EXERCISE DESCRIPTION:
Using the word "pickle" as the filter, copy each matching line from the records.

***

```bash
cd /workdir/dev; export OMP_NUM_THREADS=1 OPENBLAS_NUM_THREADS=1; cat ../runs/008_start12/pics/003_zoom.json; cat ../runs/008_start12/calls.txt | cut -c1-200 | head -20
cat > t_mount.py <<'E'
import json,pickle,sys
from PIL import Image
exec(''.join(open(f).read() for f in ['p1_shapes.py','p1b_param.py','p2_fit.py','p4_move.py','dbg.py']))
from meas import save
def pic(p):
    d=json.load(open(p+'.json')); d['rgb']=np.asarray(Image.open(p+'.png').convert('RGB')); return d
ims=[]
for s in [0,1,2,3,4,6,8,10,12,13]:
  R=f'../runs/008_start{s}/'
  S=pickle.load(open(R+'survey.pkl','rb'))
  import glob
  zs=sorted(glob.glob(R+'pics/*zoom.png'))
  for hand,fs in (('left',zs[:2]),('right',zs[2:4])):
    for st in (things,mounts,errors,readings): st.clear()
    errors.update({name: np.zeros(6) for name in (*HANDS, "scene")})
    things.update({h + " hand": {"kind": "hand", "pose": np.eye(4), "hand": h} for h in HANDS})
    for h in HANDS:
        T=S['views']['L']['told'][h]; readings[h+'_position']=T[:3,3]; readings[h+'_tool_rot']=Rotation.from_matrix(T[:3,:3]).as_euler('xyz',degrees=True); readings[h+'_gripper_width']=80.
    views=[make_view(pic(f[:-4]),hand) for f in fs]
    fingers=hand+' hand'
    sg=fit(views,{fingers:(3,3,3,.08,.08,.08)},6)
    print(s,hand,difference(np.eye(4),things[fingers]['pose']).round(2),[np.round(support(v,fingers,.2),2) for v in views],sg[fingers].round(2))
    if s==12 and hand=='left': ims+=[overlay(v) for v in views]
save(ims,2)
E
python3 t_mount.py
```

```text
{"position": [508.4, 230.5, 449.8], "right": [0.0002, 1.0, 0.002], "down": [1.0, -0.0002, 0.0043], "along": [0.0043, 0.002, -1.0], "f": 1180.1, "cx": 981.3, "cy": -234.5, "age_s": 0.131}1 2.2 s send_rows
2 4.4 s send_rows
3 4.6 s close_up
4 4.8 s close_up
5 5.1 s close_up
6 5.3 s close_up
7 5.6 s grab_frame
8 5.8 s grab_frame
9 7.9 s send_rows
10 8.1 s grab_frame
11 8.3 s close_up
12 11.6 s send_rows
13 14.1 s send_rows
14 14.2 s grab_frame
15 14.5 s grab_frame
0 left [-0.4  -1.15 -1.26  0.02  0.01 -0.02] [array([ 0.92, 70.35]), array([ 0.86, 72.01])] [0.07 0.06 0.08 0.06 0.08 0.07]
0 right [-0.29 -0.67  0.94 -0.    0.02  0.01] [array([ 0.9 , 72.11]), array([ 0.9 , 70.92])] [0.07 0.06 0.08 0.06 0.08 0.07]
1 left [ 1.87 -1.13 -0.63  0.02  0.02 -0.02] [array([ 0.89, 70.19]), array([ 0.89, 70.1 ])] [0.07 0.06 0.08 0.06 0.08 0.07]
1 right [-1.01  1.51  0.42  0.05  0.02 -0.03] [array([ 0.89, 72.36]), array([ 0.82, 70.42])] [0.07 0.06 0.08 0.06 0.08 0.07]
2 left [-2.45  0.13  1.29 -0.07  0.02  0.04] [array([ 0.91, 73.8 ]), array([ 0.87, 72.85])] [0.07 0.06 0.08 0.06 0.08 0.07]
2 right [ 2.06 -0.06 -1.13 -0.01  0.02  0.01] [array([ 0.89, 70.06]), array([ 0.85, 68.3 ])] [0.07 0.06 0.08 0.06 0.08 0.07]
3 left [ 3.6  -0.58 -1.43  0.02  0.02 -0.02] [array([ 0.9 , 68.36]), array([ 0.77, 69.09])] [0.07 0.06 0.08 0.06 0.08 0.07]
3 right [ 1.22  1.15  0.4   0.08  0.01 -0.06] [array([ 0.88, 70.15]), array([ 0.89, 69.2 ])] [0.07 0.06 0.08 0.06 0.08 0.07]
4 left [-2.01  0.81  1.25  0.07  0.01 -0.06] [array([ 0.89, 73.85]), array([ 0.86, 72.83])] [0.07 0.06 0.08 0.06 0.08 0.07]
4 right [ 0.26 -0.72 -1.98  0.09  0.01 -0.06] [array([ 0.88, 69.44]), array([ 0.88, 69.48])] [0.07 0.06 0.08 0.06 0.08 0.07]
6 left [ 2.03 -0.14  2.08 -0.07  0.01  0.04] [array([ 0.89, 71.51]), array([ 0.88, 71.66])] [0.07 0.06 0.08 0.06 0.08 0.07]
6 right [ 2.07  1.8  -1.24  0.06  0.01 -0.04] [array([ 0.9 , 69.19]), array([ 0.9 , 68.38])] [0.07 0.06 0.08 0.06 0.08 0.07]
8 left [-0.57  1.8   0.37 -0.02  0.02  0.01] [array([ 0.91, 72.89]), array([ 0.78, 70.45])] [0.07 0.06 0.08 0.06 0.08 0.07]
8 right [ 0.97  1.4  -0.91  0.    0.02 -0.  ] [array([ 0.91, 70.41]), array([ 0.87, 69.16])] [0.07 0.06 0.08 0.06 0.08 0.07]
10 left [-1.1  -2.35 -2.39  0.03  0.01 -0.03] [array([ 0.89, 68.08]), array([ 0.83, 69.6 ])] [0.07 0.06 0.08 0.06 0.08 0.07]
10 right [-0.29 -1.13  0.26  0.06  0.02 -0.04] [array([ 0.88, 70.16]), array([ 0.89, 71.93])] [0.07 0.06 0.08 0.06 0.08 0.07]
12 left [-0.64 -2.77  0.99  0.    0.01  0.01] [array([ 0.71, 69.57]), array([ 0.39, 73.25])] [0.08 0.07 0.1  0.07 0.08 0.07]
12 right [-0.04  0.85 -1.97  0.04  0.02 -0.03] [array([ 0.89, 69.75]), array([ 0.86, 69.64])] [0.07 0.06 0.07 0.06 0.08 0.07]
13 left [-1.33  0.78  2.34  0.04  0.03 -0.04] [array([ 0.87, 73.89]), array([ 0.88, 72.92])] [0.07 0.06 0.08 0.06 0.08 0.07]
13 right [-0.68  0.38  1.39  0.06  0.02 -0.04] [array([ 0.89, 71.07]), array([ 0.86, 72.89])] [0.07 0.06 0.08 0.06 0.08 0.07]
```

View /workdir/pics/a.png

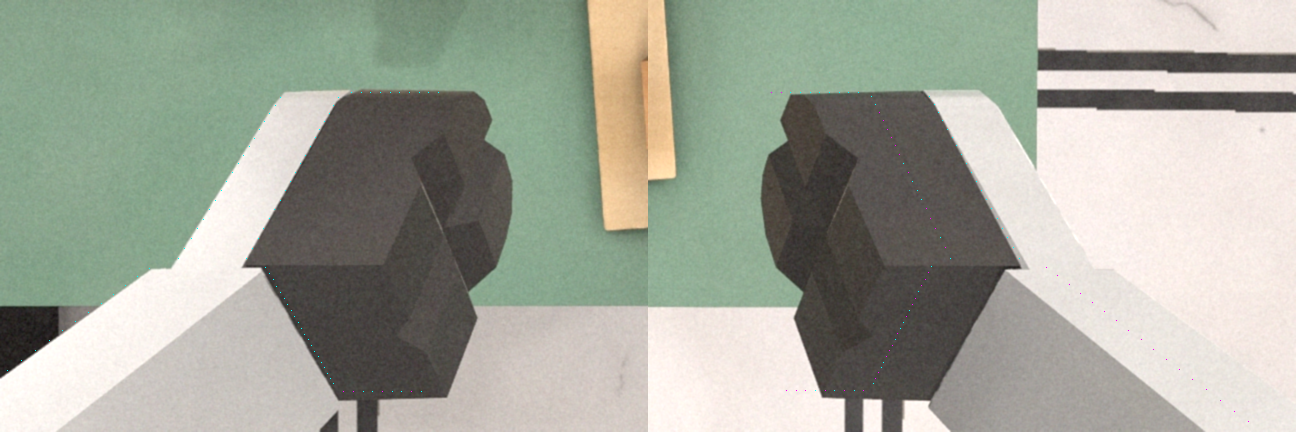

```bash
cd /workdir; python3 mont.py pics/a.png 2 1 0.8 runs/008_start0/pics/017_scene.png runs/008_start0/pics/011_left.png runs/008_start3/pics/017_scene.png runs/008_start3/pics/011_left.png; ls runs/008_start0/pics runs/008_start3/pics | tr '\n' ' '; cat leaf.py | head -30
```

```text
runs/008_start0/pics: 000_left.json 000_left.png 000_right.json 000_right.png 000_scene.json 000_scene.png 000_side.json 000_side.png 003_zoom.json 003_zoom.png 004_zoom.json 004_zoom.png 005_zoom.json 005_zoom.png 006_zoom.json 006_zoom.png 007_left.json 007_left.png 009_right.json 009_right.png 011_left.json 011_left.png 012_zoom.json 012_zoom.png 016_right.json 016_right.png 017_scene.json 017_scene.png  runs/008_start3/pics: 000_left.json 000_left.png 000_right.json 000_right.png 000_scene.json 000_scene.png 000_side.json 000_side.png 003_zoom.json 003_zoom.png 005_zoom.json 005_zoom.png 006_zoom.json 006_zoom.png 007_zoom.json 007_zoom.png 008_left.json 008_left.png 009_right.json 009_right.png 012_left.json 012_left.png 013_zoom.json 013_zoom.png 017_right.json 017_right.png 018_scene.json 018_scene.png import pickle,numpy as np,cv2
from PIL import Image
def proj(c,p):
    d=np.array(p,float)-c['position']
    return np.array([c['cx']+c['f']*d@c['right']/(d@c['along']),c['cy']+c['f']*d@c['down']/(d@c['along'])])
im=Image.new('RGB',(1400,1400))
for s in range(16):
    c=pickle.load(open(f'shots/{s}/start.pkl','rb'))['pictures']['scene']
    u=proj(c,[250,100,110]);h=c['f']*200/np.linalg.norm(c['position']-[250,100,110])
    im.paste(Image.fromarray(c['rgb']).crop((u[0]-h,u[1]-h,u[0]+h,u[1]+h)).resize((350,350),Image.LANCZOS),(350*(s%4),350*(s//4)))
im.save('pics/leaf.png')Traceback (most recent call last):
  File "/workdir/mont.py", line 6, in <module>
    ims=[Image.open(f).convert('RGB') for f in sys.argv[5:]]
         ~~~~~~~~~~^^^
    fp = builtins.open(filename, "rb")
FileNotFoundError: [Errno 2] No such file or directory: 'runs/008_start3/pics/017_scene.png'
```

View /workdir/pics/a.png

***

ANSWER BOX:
import json,pickle,sys
  S=pickle.load(open(R+'survey.pkl','rb'))
runs/008_start0/pics: 000_left.json 000_left.png 000_right.json 000_right.png 000_scene.json 000_scene.png 000_side.json 000_side.png 003_zoom.json 003_zoom.png 004_zoom.json 004_zoom.png 005_zoom.json 005_zoom.png 006_zoom.json 006_zoom.png 007_left.json 007_left.png 009_right.json 009_right.png 011_left.json 011_left.png 012_zoom.json 012_zoom.png 016_right.json 016_right.png 017_scene.json 017_scene.png  runs/008_start3/pics: 000_left.json 000_left.png 000_right.json 000_right.png 000_scene.json 000_scene.png 000_side.json 000_side.png 003_zoom.json 003_zoom.png 005_zoom.json 005_zoom.png 006_zoom.json 006_zoom.png 007_zoom.json 007_zoom.png 008_left.json 008_left.png 009_right.json 009_right.png 012_left.json 012_left.png 013_zoom.json 013_zoom.png 017_right.json 017_right.png 018_scene.json 018_scene.png import pickle,numpy as np,cv2
    c=pickle.load(open(f'shots/{s}/start.pkl','rb'))['pictures']['scene']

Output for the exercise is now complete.